You're not stuck in some evil country. You have Mozilla. If you want to improve it, you can submit code to it. Or start a new browser project by rounding up a dozen friends who feel the same way you do and going for it. If you're not a software engineer, you can be an evangelist who inspires software engineers. What is stopping you from working towards your own ideals?
> Or start a new browser project by rounding up a dozen friends who feel the same way you do and going for it.

You severely underestimate how much work needs to be done to create a new web browser.

And even if you could do it, it's not a given that you can make a good one.
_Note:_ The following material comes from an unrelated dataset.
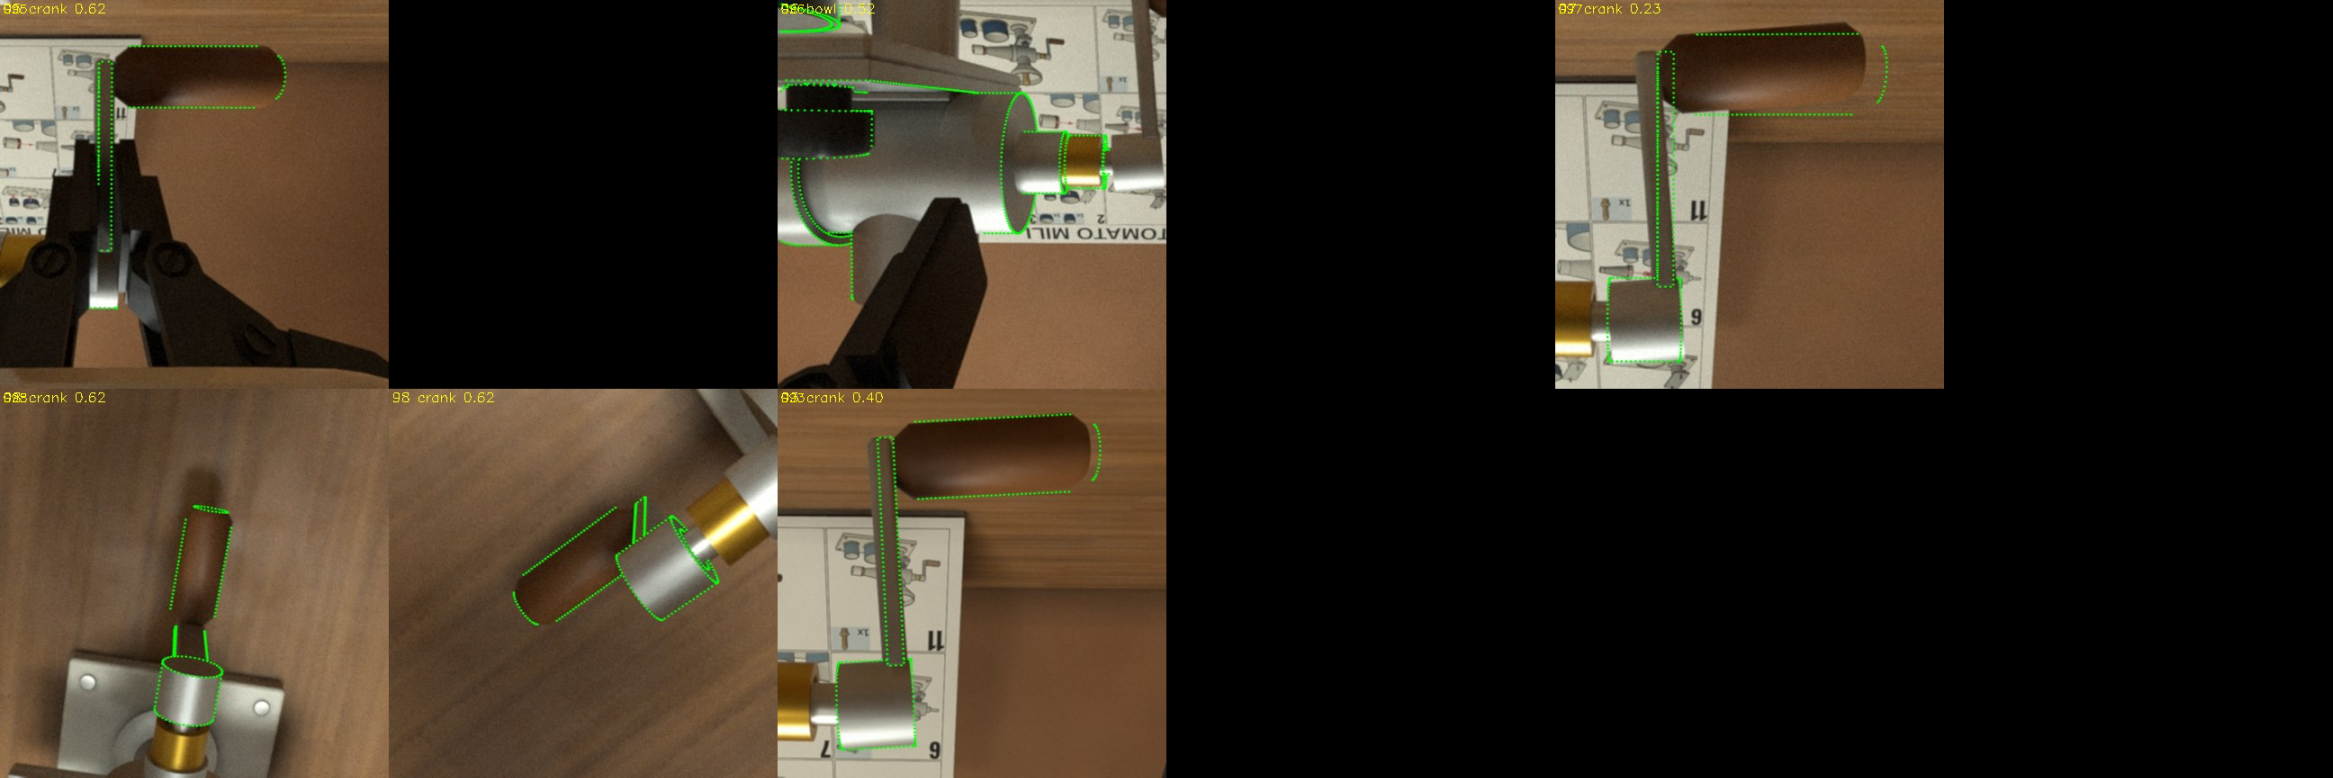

In fact, I believe making a good browser is impossible because the web is fundamentally broken. The standards require your browser to be crap. The browser is no longer a user agent, it's a server agent, and trying to block & work around antifeatures is akin to writing an antivirus program that somehow detects and blocks malicious code without breaking the rest of the program. You can try, but it's a ridiculous never-ending cat and mouse game and if you don't keep up, you just end up "breaking the web" without actually making any part of it good.

I know the code that I and my team contributed to Mozilla was only some trivial part of the whole beast, but for us it was drawn from years of work.

And that’s the whole point.

Mozilla has made a browser. So has google. Why make them out to be bad actors for providing something that is too big for mortals to even contemplate?